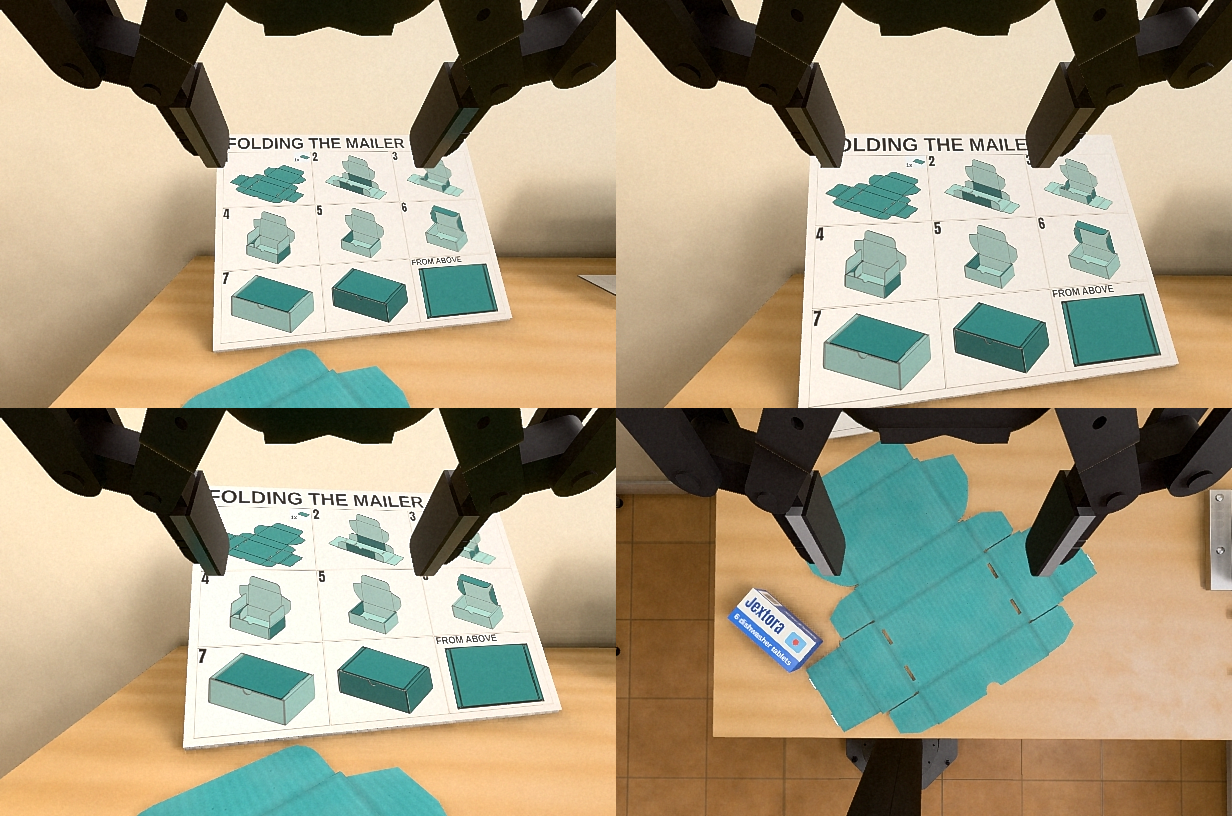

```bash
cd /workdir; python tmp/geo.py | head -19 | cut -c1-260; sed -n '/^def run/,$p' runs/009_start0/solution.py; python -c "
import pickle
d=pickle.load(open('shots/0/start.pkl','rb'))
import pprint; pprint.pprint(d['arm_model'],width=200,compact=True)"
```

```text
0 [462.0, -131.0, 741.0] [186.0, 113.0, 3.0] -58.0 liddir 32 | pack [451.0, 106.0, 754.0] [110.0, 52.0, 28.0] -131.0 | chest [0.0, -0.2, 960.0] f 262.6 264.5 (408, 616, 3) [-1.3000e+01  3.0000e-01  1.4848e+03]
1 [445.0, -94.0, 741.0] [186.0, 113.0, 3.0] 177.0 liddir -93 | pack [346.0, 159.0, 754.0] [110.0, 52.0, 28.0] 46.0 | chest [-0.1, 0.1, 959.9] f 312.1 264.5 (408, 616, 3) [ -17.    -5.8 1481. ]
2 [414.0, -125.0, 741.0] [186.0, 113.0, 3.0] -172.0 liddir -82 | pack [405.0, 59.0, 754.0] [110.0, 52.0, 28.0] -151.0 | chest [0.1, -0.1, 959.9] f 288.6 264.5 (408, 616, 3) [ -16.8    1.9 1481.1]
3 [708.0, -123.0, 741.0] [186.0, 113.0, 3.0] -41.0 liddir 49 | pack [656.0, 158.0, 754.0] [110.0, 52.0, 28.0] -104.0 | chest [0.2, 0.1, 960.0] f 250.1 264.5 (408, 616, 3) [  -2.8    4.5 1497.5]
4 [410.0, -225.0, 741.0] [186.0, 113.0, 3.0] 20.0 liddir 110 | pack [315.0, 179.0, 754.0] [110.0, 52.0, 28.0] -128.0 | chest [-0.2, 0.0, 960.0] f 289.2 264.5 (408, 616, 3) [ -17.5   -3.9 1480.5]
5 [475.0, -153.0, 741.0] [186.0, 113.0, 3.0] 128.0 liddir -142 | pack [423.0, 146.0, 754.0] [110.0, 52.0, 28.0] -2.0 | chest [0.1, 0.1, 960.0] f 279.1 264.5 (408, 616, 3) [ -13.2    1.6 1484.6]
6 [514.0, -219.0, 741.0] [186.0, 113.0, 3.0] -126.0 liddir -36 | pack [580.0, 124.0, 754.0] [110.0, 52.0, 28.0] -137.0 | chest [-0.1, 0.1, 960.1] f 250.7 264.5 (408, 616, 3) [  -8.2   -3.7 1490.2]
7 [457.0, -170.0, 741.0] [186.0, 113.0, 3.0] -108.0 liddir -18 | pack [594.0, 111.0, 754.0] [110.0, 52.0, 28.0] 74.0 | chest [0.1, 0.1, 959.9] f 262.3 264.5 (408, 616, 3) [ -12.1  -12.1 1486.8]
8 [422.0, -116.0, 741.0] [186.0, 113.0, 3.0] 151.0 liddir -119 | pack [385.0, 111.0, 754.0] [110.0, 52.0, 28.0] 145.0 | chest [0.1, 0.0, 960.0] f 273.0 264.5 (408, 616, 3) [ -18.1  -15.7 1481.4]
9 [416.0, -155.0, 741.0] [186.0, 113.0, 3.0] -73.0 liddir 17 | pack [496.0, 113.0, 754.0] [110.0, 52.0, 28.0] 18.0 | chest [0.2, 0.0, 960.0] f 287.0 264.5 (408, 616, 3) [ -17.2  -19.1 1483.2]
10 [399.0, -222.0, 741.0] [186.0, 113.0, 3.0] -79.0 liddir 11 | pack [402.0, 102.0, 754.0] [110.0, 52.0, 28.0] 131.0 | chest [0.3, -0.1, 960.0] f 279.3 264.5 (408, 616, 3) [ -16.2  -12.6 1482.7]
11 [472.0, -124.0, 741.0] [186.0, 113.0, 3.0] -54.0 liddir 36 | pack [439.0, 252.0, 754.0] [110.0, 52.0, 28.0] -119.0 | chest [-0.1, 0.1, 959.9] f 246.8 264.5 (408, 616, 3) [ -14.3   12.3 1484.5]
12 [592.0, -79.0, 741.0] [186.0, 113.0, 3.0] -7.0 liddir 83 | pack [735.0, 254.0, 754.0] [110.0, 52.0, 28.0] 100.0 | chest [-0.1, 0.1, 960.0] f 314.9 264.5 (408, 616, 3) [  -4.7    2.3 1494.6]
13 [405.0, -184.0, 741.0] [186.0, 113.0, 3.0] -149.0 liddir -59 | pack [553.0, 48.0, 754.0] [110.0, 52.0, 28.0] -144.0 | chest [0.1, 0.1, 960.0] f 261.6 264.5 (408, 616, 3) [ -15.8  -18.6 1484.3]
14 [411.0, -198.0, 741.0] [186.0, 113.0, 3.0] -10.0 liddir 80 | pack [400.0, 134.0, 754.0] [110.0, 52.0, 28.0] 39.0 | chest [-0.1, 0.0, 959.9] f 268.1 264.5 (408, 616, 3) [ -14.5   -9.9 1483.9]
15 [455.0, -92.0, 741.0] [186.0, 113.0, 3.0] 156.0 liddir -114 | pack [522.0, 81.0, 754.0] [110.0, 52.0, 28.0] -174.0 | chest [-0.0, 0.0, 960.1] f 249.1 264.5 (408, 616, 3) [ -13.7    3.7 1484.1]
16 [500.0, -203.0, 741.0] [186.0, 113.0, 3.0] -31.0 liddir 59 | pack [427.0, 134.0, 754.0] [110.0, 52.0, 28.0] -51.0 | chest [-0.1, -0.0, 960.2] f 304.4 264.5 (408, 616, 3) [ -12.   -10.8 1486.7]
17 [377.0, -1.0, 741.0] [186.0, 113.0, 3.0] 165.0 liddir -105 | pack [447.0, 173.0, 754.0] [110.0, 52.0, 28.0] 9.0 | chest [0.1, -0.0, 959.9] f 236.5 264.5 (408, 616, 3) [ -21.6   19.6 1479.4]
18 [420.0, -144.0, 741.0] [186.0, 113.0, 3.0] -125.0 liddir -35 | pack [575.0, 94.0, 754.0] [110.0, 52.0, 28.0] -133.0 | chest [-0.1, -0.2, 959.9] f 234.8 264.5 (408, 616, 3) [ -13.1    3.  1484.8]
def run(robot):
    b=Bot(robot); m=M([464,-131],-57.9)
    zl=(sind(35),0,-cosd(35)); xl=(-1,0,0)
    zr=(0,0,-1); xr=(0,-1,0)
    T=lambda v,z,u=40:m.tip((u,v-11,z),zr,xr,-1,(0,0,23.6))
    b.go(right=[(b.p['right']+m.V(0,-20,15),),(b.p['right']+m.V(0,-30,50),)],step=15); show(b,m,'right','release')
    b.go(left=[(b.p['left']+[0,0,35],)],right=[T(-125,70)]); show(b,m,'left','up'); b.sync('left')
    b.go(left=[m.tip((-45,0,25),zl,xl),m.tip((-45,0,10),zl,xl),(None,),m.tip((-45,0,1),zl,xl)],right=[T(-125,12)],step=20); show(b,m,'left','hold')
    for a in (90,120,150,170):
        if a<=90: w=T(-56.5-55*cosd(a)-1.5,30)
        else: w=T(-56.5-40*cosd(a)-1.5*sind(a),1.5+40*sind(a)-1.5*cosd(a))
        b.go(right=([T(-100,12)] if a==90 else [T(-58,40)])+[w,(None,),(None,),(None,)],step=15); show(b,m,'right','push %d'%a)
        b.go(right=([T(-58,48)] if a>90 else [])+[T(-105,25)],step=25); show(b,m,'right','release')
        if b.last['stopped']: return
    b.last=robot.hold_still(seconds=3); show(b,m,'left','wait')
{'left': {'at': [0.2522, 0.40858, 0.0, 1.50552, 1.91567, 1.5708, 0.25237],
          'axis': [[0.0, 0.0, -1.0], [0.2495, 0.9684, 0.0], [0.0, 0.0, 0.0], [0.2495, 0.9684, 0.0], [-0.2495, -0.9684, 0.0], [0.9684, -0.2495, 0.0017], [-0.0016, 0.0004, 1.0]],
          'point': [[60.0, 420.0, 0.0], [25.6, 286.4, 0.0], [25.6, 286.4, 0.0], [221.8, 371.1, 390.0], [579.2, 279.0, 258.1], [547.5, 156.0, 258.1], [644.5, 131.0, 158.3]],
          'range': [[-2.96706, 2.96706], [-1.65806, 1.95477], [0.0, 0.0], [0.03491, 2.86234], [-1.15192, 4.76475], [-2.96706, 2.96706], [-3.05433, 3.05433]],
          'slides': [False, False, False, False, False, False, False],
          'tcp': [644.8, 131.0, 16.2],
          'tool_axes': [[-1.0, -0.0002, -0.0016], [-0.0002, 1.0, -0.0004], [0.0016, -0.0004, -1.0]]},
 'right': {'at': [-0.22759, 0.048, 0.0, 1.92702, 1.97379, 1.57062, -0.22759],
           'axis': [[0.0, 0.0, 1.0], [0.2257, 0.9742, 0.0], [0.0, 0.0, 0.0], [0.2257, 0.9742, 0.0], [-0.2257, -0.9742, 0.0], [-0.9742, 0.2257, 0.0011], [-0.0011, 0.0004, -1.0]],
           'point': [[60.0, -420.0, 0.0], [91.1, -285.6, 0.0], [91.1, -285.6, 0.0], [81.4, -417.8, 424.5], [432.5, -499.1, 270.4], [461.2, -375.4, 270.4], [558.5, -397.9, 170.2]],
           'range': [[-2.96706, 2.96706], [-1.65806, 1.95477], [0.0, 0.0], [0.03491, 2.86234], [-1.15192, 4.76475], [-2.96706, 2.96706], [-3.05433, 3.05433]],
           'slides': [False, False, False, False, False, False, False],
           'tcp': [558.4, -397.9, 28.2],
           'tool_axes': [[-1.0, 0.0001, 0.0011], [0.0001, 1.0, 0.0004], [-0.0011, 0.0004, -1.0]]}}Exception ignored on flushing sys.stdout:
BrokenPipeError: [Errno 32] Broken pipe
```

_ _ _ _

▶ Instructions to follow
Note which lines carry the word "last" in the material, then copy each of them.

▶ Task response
        if b.last['stopped']: return
    b.last=robot.hold_still(seconds=3); show(b,m,'left','wait')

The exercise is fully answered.